Member of the Diet of Galicia and Lodomeria
- In office 1885 – 1914

Governor of Galicia
- In office 1908 – 1913
- Preceded by: Andrzej Kazimierz Potocki
- Succeeded by: Witold Korytowski [pl]

Member of the Austrian House of Deputies
- In office 17 November 1903 – 5 May 1908
- In office 22 September 1885 – 24 September 1890

Personal details
- Born: Michał Hieronim Bobrzyński 30 September 1849 Kraków, Grand Duchy of Kraków, Austrian Empire
- Died: 3 July 1935 (aged 85) Łopuchówko, Poznań Voivodeship, Poland

= Michał Bobrzyński =

Polish historian and politician (1849–1935)

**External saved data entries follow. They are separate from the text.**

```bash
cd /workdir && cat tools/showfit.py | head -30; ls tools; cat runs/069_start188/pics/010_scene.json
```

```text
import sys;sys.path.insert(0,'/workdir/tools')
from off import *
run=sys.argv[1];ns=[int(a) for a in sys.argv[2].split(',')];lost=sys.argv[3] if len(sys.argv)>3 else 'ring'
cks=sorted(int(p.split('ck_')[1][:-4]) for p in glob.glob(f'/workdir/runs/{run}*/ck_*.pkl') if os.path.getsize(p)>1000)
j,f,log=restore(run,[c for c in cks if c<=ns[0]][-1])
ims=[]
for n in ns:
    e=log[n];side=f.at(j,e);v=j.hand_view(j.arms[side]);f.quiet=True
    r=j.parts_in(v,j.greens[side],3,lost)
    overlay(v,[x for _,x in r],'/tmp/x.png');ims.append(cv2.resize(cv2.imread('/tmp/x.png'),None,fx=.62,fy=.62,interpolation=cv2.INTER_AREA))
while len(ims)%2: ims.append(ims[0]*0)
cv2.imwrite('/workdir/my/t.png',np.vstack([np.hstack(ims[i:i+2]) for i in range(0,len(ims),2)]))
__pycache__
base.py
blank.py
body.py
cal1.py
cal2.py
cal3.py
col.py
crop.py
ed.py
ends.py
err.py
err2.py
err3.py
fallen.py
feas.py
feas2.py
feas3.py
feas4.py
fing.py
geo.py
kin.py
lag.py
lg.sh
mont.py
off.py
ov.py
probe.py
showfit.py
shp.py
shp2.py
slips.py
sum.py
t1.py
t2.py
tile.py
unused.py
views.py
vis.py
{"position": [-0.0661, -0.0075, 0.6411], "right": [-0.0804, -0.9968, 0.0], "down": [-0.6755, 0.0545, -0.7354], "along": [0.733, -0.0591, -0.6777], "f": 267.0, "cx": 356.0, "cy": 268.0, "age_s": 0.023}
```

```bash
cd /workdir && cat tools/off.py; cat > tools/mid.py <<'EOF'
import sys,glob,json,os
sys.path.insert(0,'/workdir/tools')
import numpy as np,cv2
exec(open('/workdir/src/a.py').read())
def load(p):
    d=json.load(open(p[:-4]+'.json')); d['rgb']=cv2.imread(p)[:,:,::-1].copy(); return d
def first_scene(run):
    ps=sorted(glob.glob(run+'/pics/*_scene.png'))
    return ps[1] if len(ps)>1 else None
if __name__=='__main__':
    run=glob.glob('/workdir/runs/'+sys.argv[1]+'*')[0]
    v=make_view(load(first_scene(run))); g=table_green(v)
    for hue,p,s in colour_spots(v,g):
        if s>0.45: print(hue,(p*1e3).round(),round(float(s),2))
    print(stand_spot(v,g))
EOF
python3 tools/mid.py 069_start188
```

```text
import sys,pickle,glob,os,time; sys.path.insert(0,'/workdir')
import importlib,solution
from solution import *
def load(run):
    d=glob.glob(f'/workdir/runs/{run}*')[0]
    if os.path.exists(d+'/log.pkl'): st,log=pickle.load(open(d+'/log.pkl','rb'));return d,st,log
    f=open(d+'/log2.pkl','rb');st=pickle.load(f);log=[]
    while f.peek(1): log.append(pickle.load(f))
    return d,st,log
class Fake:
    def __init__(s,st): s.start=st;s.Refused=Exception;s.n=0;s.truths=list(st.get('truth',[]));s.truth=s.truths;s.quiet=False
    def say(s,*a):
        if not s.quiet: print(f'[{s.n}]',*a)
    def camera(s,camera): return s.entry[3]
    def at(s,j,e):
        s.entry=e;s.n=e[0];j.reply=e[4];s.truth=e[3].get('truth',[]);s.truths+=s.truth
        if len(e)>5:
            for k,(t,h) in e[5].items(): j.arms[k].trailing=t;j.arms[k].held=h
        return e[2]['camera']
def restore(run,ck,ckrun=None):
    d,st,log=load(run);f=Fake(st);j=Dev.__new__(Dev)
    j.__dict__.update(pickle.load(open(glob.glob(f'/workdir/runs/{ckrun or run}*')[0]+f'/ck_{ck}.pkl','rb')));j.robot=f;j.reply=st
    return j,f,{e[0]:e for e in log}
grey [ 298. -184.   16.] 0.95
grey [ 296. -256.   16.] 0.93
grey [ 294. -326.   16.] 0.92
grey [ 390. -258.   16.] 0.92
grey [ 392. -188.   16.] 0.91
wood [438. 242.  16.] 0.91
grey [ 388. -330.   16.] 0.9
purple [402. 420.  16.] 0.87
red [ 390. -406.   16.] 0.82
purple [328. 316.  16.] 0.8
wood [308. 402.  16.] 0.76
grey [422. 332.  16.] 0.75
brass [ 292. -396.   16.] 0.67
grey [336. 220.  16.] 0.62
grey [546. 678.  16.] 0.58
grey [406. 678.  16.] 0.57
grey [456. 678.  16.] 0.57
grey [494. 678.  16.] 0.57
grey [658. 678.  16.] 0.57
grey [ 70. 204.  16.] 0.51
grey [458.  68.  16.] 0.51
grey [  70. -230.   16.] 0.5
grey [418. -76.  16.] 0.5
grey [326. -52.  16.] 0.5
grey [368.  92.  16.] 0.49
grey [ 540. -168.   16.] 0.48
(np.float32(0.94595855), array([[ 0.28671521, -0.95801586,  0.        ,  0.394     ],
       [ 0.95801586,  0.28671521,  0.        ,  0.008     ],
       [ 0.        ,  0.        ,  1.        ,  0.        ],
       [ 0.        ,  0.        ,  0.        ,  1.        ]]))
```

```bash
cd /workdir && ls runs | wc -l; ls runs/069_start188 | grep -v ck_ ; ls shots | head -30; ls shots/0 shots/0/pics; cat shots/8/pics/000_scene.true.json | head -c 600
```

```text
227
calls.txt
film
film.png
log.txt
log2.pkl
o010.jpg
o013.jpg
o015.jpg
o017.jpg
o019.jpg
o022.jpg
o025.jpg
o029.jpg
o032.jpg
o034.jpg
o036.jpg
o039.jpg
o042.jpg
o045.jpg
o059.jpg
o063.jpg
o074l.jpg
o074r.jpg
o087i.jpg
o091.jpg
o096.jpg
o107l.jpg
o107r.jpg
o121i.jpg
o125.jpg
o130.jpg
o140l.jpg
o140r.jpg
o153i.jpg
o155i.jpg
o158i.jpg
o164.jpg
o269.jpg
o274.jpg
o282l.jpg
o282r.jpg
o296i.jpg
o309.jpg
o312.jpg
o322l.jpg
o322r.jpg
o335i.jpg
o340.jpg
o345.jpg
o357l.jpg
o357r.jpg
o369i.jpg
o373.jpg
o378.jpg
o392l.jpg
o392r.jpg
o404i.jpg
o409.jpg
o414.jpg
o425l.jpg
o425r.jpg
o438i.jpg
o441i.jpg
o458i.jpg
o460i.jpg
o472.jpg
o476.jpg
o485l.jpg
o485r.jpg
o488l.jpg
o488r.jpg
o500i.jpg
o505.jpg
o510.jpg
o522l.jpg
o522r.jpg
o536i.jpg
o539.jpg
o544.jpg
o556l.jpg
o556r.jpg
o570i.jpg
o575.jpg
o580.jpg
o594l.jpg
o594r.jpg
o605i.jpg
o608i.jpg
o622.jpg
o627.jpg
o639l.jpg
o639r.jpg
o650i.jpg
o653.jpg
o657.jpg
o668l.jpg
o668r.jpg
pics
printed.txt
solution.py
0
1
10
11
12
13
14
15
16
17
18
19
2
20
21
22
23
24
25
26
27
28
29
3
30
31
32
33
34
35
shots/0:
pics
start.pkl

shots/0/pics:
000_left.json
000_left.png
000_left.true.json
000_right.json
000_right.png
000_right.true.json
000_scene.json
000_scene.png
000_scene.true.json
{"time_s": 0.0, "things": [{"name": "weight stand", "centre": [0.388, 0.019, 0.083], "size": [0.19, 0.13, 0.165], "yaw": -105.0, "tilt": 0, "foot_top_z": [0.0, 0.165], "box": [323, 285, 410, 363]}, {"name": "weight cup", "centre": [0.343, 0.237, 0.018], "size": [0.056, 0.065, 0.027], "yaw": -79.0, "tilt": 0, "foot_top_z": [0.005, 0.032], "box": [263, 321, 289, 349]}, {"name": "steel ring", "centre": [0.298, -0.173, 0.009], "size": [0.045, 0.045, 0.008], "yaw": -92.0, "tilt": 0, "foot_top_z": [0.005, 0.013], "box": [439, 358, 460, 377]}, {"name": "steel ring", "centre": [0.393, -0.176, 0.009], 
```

Michał Hieronim Bobrzyński (Michael Bobrzynski) (30 September 1849 – 3 July 1935) was a Polish historian and conservative politician.

== Life ==
Bobrzynski was born at Kraków in Galicia. He was educated there, graduating from the gymnasium and the Jagiellonian University. In 1872 he received his LL.D. and the following year became assistant professor in the history of Polish jurisprudence, in 1876 assuming similar duties in regard to German law. In 1877 he became professor of law at the Jagiellonian University.

In 1885–91 he was a member of the Reichsrat and held many other honorary and responsible positions, and in 1890–1901 he was president of the Galician board of education. He was Governor of Galicia in 1908–13.

His most important publications are his Geschichte Polens (1879), which aroused much criticism on account of its bitter attacks on Poland's past, and his contributions to Lencl's Polnische Rechtsdenkmäler (1874–82).